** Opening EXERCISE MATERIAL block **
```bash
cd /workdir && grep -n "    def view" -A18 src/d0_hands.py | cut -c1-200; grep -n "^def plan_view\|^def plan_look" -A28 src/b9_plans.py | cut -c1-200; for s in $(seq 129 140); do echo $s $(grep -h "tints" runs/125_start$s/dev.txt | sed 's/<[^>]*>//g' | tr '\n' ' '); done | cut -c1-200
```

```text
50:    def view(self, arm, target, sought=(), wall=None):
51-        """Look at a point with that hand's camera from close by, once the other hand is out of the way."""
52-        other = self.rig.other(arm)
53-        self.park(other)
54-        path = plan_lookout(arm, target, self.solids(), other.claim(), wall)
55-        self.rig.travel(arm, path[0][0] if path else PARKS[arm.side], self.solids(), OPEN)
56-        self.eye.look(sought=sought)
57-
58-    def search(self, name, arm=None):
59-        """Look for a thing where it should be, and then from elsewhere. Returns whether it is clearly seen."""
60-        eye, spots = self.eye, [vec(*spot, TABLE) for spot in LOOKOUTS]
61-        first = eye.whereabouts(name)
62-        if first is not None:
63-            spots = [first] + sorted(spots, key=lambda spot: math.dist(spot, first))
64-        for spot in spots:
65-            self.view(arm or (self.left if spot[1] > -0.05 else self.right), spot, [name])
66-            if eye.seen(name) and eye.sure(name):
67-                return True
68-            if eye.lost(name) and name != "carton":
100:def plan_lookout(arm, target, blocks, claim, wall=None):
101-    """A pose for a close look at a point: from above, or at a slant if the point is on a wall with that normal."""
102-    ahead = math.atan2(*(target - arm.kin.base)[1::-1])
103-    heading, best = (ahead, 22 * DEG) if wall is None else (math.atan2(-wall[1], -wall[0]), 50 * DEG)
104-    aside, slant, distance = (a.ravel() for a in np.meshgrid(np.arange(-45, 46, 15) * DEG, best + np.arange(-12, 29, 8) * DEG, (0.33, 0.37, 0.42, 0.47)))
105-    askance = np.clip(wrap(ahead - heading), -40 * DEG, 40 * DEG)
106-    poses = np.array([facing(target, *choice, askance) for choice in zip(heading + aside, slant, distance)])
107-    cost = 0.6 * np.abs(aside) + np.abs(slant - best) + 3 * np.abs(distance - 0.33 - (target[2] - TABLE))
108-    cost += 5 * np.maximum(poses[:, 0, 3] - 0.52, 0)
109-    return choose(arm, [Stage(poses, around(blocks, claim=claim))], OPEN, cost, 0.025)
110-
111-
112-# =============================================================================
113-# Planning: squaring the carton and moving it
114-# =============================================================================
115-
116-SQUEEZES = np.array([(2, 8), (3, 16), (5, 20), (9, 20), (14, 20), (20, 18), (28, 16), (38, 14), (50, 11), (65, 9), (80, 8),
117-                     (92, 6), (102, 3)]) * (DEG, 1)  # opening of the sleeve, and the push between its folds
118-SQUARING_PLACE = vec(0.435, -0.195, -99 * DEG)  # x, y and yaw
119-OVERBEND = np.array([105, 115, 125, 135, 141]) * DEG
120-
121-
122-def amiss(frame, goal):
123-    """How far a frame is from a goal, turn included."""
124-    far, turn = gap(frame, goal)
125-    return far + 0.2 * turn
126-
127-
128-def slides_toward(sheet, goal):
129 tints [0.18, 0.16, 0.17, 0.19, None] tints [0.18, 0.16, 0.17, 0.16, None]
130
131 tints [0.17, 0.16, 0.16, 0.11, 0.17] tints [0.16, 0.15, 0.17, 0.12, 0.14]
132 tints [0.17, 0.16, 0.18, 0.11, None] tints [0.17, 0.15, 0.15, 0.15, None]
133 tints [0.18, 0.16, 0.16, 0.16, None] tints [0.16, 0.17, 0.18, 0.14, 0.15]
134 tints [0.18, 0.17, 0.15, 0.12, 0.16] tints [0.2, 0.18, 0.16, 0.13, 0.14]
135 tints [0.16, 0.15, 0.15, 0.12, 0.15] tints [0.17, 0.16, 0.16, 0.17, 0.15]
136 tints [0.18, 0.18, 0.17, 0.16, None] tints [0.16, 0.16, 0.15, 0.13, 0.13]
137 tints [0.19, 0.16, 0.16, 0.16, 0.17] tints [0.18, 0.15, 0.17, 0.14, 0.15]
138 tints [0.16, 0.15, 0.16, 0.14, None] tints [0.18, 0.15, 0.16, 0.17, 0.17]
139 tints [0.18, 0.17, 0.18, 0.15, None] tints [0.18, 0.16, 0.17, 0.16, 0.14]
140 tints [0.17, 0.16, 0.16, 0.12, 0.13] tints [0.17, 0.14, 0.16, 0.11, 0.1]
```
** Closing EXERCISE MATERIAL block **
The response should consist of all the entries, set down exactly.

```bash
cd /workdir && grep -n "    def view" -A18 src/d0_hands.py | cut -c1-200; grep -n "^def plan_view\|^def plan_look" -A28 src/b9_plans.py | cut -c1-200; for s in $(seq 129 140); do echo $s $(grep -h "tints" runs/125_start$s/dev.txt | sed 's/<[^>]*>//g' | tr '\n' ' '); done | cut -c1-200
```

```text
50:    def view(self, arm, target, sought=(), wall=None):
51-        """Look at a point with that hand's camera from close by, once the other hand is out of the way."""
52-        other = self.rig.other(arm)
53-        self.park(other)
54-        path = plan_lookout(arm, target, self.solids(), other.claim(), wall)
55-        self.rig.travel(arm, path[0][0] if path else PARKS[arm.side], self.solids(), OPEN)
56-        self.eye.look(sought=sought)
57-
58-    def search(self, name, arm=None):
59-        """Look for a thing where it should be, and then from elsewhere. Returns whether it is clearly seen."""
60-        eye, spots = self.eye, [vec(*spot, TABLE) for spot in LOOKOUTS]
61-        first = eye.whereabouts(name)
62-        if first is not None:
63-            spots = [first] + sorted(spots, key=lambda spot: math.dist(spot, first))
64-        for spot in spots:
65-            self.view(arm or (self.left if spot[1] > -0.05 else self.right), spot, [name])
66-            if eye.seen(name) and eye.sure(name):
67-                return True
68-            if eye.lost(name) and name != "carton":
100:def plan_lookout(arm, target, blocks, claim, wall=None):
101-    """A pose for a close look at a point: from above, or at a slant if the point is on a wall with that normal."""
102-    ahead = math.atan2(*(target - arm.kin.base)[1::-1])
103-    heading, best = (ahead, 22 * DEG) if wall is None else (math.atan2(-wall[1], -wall[0]), 50 * DEG)
104-    aside, slant, distance = (a.ravel() for a in np.meshgrid(np.arange(-45, 46, 15) * DEG, best + np.arange(-12, 29, 8) * DEG, (0.33, 0.37, 0.42, 0.47)))
105-    askance = np.clip(wrap(ahead - heading), -40 * DEG, 40 * DEG)
106-    poses = np.array([facing(target, *choice, askance) for choice in zip(heading + aside, slant, distance)])
107-    cost = 0.6 * np.abs(aside) + np.abs(slant - best) + 3 * np.abs(distance - 0.33 - (target[2] - TABLE))
108-    cost += 5 * np.maximum(poses[:, 0, 3] - 0.52, 0)
109-    return choose(arm, [Stage(poses, around(blocks, claim=claim))], OPEN, cost, 0.025)
110-
111-
112-# =============================================================================
113-# Planning: squaring the carton and moving it
114-# =============================================================================
115-
116-SQUEEZES = np.array([(2, 8), (3, 16), (5, 20), (9, 20), (14, 20), (20, 18), (28, 16), (38, 14), (50, 11), (65, 9), (80, 8),
117-                     (92, 6), (102, 3)]) * (DEG, 1)  # opening of the sleeve, and the push between its folds
118-SQUARING_PLACE = vec(0.435, -0.195, -99 * DEG)  # x, y and yaw
119-OVERBEND = np.array([105, 115, 125, 135, 141]) * DEG
120-
121-
122-def amiss(frame, goal):
123-    """How far a frame is from a goal, turn included."""
124-    far, turn = gap(frame, goal)
125-    return far + 0.2 * turn
126-
127-
128-def slides_toward(sheet, goal):
129 tints [0.18, 0.16, 0.17, 0.19, None] tints [0.18, 0.16, 0.17, 0.16, None]
130
131 tints [0.17, 0.16, 0.16, 0.11, 0.17] tints [0.16, 0.15, 0.17, 0.12, 0.14]
132 tints [0.17, 0.16, 0.18, 0.11, None] tints [0.17, 0.15, 0.15, 0.15, None]
133 tints [0.18, 0.16, 0.16, 0.16, None] tints [0.16, 0.17, 0.18, 0.14, 0.15]
134 tints [0.18, 0.17, 0.15, 0.12, 0.16] tints [0.2, 0.18, 0.16, 0.13, 0.14]
135 tints [0.16, 0.15, 0.15, 0.12, 0.15] tints [0.17, 0.16, 0.16, 0.17, 0.15]
136 tints [0.18, 0.18, 0.17, 0.16, None] tints [0.16, 0.16, 0.15, 0.13, 0.13]
137 tints [0.19, 0.16, 0.16, 0.16, 0.17] tints [0.18, 0.15, 0.17, 0.14, 0.15]
138 tints [0.16, 0.15, 0.16, 0.14, None] tints [0.18, 0.15, 0.16, 0.17, 0.17]
139 tints [0.18, 0.17, 0.18, 0.15, None] tints [0.18, 0.16, 0.17, 0.16, 0.14]
140 tints [0.17, 0.16, 0.16, 0.12, 0.13] tints [0.17, 0.14, 0.16, 0.11, 0.1]
```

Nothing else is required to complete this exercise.